Indonesia use Law No. 30 of 1999 as its Law on Arbitration and Alternative Dispute Resolution. Many of the superseded laws found its way back to the new law although there are a number of innovations, for example, the parties may apply to an arbitral institution for a binding opinion as to a point of law or the interpretation of a provision in their underlying agreement, even where no dispute has arisen. This service has long been offered by Badan Arbitrase Nasional Indonesia (BANI). Although New York Convention was ratified on 5th January 1982 by Indonesia, it was not implemented until 1990 by the Supreme Court Regulation No 1 of 1990. Indonesia became a contracting state of the ICSID Convention on 28th October 1968. The arbitral bodies include BANI, Indonesian Board of Arbitration, Indonesian Muamalah Board of Arbitration, and Indonesian Alternative Dispute Resolution Centre

In Brunei Darussalam, the applicable arbitration legislation is the Arbitration Act Chapter 173 1999 edition. It is a party to the New York Convention which came into operation on 23rd October 1996 and it became a contracting state of the ICSID Convention on 16th October 2002. There is no arbitral body in Brunei.
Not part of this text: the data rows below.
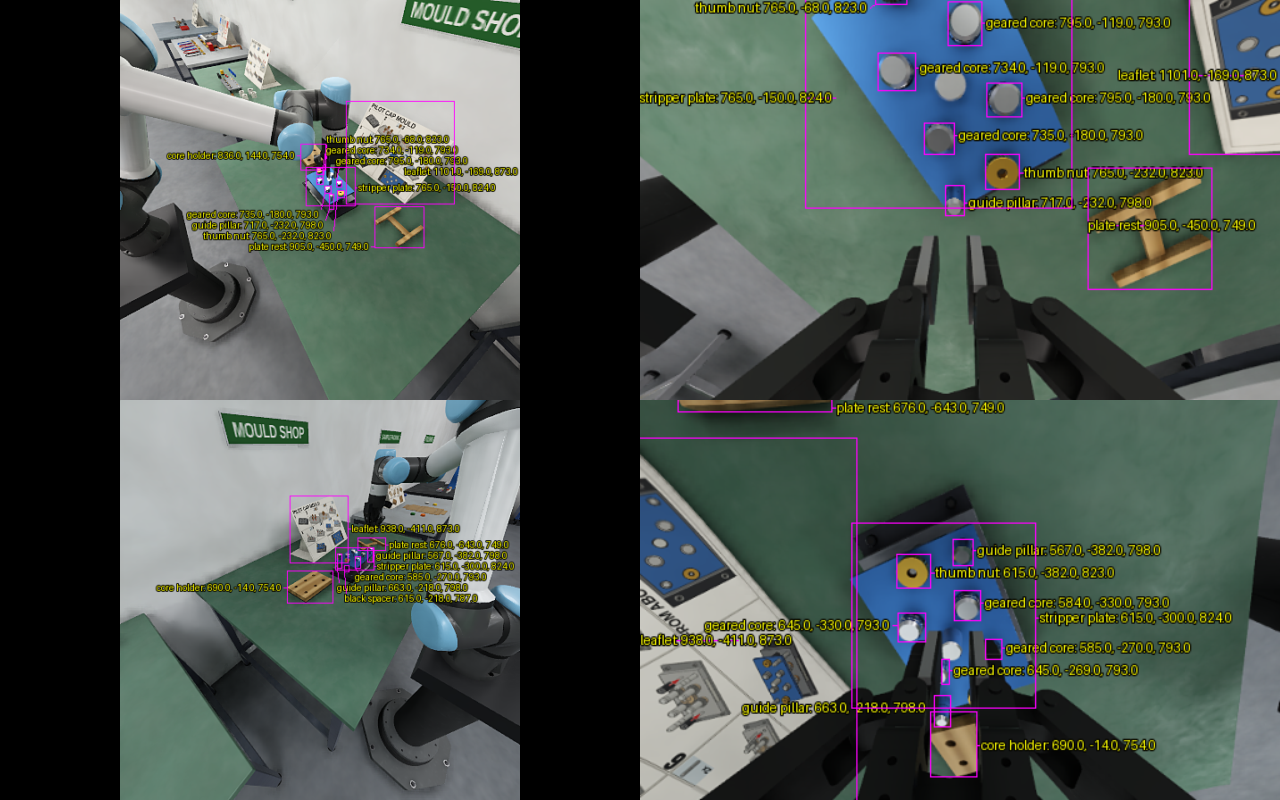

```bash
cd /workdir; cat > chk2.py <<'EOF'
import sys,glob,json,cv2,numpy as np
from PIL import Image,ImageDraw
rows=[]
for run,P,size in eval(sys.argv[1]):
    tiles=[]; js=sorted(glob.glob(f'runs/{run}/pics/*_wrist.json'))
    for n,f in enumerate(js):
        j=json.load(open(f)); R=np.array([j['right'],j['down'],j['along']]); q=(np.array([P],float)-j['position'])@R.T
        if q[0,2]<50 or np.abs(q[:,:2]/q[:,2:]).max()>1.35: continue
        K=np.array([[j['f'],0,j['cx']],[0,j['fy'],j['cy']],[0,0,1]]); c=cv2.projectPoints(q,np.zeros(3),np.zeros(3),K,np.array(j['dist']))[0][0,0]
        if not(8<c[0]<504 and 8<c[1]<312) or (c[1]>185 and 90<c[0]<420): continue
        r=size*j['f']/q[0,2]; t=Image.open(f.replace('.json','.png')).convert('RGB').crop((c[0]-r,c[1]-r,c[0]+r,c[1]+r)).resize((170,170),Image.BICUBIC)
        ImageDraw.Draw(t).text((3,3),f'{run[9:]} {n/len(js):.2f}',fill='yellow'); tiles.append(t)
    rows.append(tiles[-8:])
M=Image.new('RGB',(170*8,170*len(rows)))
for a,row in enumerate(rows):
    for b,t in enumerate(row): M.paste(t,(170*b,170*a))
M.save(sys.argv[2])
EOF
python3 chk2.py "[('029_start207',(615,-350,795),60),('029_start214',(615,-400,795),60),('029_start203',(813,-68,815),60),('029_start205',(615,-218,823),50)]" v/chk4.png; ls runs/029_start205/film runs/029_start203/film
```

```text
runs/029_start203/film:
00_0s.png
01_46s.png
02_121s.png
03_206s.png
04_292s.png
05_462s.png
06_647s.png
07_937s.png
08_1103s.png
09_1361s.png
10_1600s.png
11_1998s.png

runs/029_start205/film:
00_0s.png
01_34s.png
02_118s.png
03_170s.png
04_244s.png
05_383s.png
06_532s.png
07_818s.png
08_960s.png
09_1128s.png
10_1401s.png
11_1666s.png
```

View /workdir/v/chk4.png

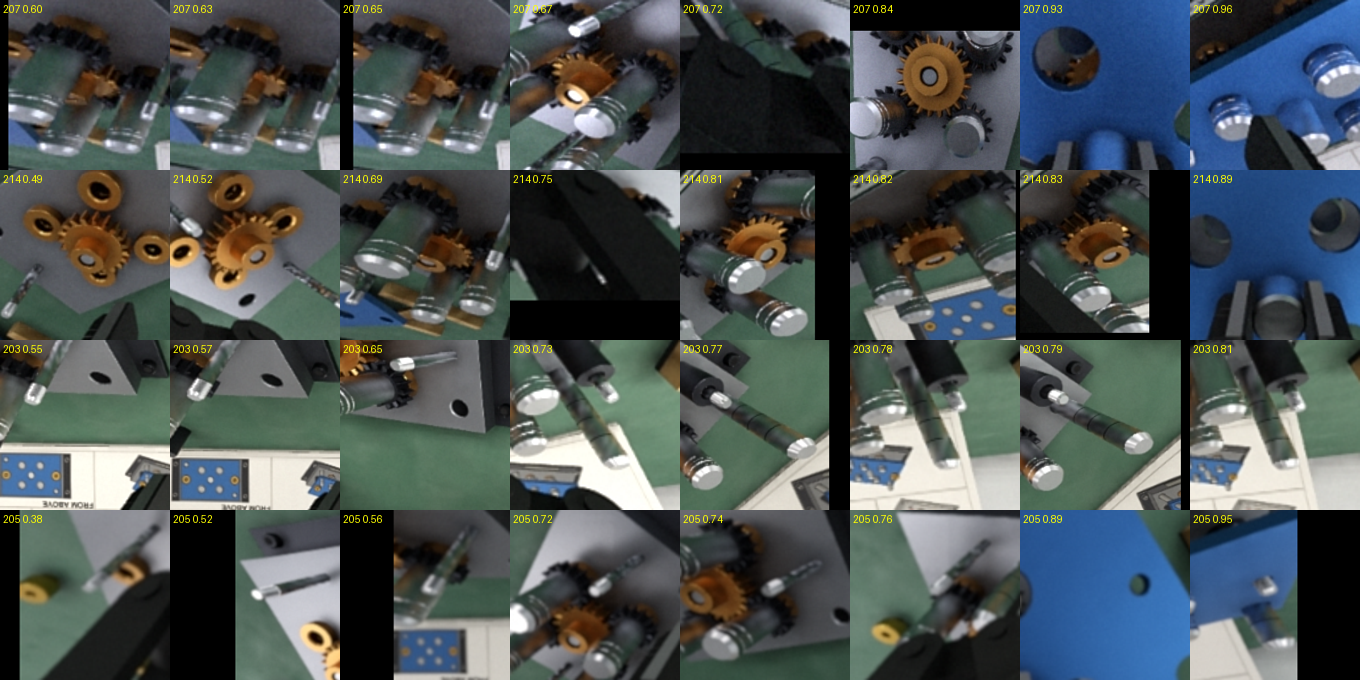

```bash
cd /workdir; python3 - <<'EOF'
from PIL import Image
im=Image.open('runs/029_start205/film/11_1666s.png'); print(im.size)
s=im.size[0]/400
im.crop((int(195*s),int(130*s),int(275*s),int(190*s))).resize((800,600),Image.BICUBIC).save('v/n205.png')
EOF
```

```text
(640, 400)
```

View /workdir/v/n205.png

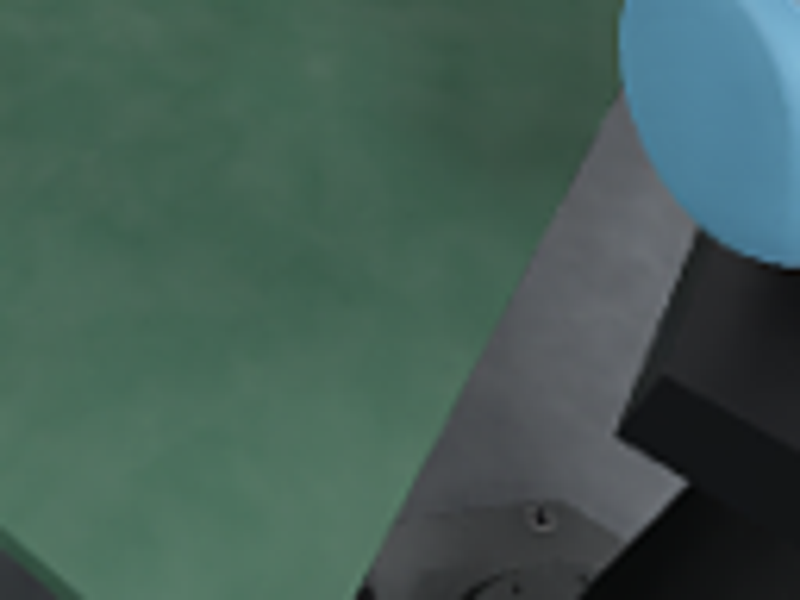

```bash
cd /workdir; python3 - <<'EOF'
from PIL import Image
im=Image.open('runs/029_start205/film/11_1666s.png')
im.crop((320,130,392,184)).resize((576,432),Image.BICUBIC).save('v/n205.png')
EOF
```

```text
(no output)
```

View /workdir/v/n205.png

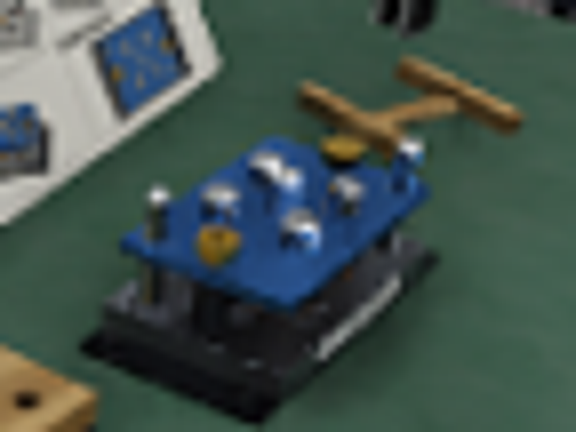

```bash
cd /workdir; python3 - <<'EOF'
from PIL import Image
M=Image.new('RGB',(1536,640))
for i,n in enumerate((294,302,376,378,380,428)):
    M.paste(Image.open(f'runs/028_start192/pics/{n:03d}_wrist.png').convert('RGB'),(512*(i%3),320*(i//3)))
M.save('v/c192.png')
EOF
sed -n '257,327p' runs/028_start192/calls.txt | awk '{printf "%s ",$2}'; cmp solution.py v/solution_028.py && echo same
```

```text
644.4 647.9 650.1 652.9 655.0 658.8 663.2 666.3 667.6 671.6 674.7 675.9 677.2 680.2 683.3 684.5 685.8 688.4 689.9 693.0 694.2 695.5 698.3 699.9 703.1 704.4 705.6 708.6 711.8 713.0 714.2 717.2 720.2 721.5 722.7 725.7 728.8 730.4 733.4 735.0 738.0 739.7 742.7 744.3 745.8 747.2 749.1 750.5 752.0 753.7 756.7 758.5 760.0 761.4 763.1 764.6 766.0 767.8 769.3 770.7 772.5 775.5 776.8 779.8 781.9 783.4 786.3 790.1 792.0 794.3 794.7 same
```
Burma/Myanmar’s arbitration legislation are the Arbitration Act 1944 (Burma Act IV, 1944) which came into force on 1st March 1946 and the Arbitration (Protocol and Convention) Act (India Act VI, 1937) which came into force on 19 January 1939. However, Burma/Myanmar is not a party to both New York Convention and ICSID Convention. The Union of Myanmar Chamber of Commerce and Industries do provide arbitrators to the parties seeking help in appointment. However, the Chamber is not independent of the government.

Cambodian legal system traditionally encourages mediation over adversarial conflict and adjudication. Although there are plans to create a commercial tribunal and an arbitration and mediation body, the courts are now the only judicial forum to settle commercial disputes. There are no laws to require the courts to enforce a foreign arbitral award. Although Cambodia had signed the New York Convention in 1960, it has yet to implement the Convention. Cambodia is also not a Contracting State of the ICSID Convention. However, there is a bilateral agreement with Thailand on the promotion and protection of investment which provides for reference to international arbitration as well as to ICSID. The main arbitral body is Cambodia Centre for Conflict Resolution.

Lao People’s Democratic Republic have no arbitration legislation. However Article 21 of the Law on the Promotion and Management of Foreign Investment in the Lao People’s Democratic Republic provides for the submission of disputes to the economic arbitration authority of the Lao PDR or to any other mechanism for dispute resolution of the Lao PDR, a foreign country or an appropriate international organization which the disputants can agree upon. Laos is a party to the New York Convention. This came into operation on 15th September 1998. However, it is not a party to ICSID Convention. The main arbitral bodies in Laos are the Lao Chamber of Commerce Arbitration Commission and a similar organization established by the Ministry of Finance.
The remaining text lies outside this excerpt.